Aerial view of Aebi, Kraut & Co. by Walter Mittelholzer (1918-1937)

As of In 2011 2011, Wichtrach had an unemployment rate of 1.32%. As of 2008, there were a total of 967 people employed in the municipality. Of these, there were 120 people employed in the primary economic sector and about 46 businesses involved in this sector. 291 people were employed in the secondary sector and there were 41 businesses in this sector. 556 people were employed in the tertiary sector, with 92 businesses in this sector.

In 2008 there were a total of 760 full-time equivalent jobs. The number of jobs in the primary sector was 78, all of which were in agriculture. The number of jobs in the secondary sector was 270 of which 127 or (47.0%) were in manufacturing and 143 (53.0%) were in construction. The number of jobs in the tertiary sector was 412. In the tertiary sector; 111 or 26.9% were in wholesale or retail sales or the repair of motor vehicles, 15 or 3.6% were in the movement and storage of goods, 42 or 10.2% were in a hotel or restaurant, 5 or 1.2% were in the information industry, 38 or 9.2% were technical professionals or scientists, 71 or 17.2% were in education and 31 or 7.5% were in health care.

Of the working population, 27.6% used public transportation to get to work, and 50.2% used a private car.

==Religion==
In 2000 about 78.2% of the population belonged to a Protestant church, 9.4% were Roman Catholic and 5.6% had no religious affiliation.

==Education==
In Wichtrach about 62.5% of the population have completed non-mandatory upper secondary education, and 18.9% have completed additional higher education (either university or a Fachhochschule).

The Canton of Bern school system provides one year of non-obligatory Kindergarten, followed by six years of Primary school.
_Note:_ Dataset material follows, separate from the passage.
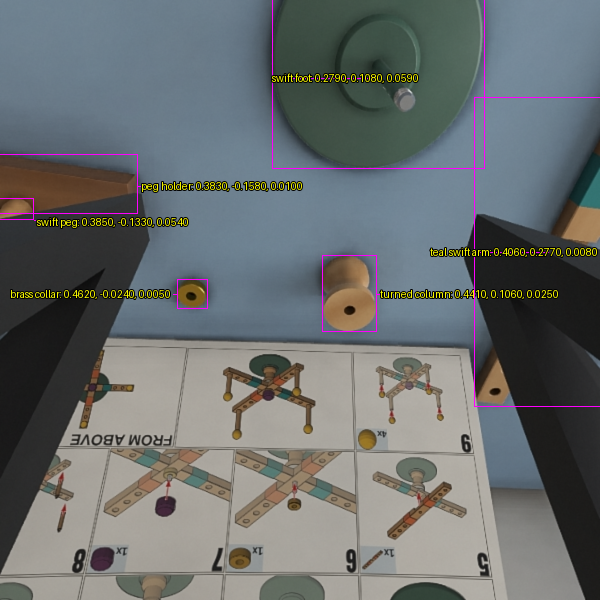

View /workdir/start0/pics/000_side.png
This is followed by three years of obligatory lower Secondary school where the students are separated according to ability and aptitude. Following the lower Secondary students may attend additional schooling or they may enter an apprenticeship.

During the 2010-11 school year, there were a total of 588 students attending classes in Wichtrach. There were 4 kindergarten classes with a total of 78 students in the municipality. Of the kindergarten students, 6.4% were permanent or temporary residents of Switzerland (not citizens) and 9.0% have a different mother language than the classroom language. The municipality had 13 primary classes and 258 students. Of the primary students, 6.2% were permanent or temporary residents of Switzerland (not citizens) and 7.4% have a different mother language than the classroom language. During the same year, there were 12 lower secondary classes with a total of 252 students. There were 3.2% who were permanent or temporary residents of Switzerland (not citizens) and 4.0% have a different mother language than the classroom language.